- Vamos a ver puta, leeme lo que escribiste ayer.
-Sí, Jefe. "Un sabado cualquiera, fuimos a un local, allí todos le conocían, tenía muchos amigos. Cuando entramos me ordenó arrodillarme y me colocó una correa al cuello, me paseó así por el local, me dijo que fuese obediente y que me callase, que no quería escuchar ni siquiera mi respiración. Mientras paseábamos por el local todos los hombres allí me tocaban el culo, magreándolo, me di cuenta de que era la única mujer que estaba allí. De repente usted se paraba, me alzaba por el pelo y me colocaba con las piernas abiertas y las manos sobre la cabeza, como cuando me inspecciona. Me quitaba el vestido, rompiéndolo con unas tijeras y me dejaba allí en el centro, se pedía una copa y varios hombres se acercaban a manosearme y pellizcarme las tetas, me hacían daño pero usted no me había permitido hablar, gemir ni mucho menos quejarme. Después de un rato me ataba u me colgaba del techo, con una escalera me colocaba varias velas y me dejaba allí como lámpara del local. Yo le veía charlar con sus amigos de copas y pensé que se había olvidado de mi.
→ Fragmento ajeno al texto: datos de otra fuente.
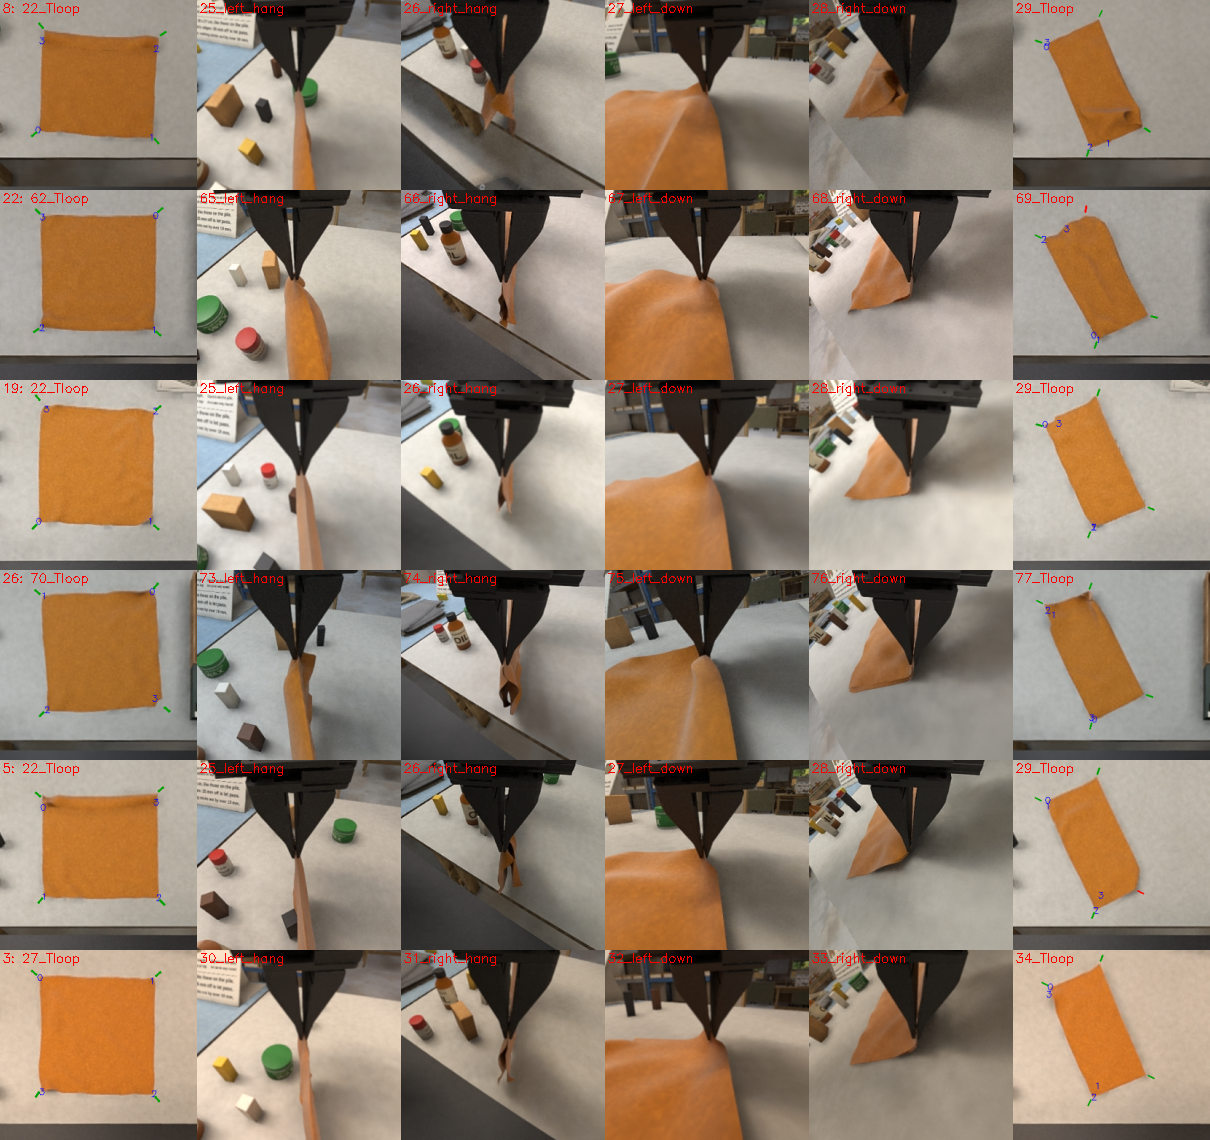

Al final de la noche me bajaron y usted, atada como estaba, me colocó un abrigo por encima y me sacó hasta llevarme a su coche, me metió en el maletero y me llevó a casa, al llegar me azotó y me folló el culo, me desató y me dejó durmiendo en el suelo mientras se acostaba en mi cama."
- ¿Tú callada y dejándome bien delante de mis amigos? Si solo eres una puta quejica... mucho tienes que aprender para que yo pueda llevarte con personas decentes... ni como mobiliario me servirías.
-Tiene razón Jefe.
-Pues claro que la tengo.
Me di cuenta de que Lara fantaseaba con cosas que yo ya había vivido, ser cedida o prestada, manoseada por muchos hombres, inmovilizada, usada como mueble... todo eso lo había experimentado yo ya con mi Amo. Supe que, si me acercaba a ella, podría jugar con sus fantasías y con las debilidades del Jefe para mi beneficio y especialmente, para el beneficio del Amo... Tenía que pensar como iba a acercarme a ella.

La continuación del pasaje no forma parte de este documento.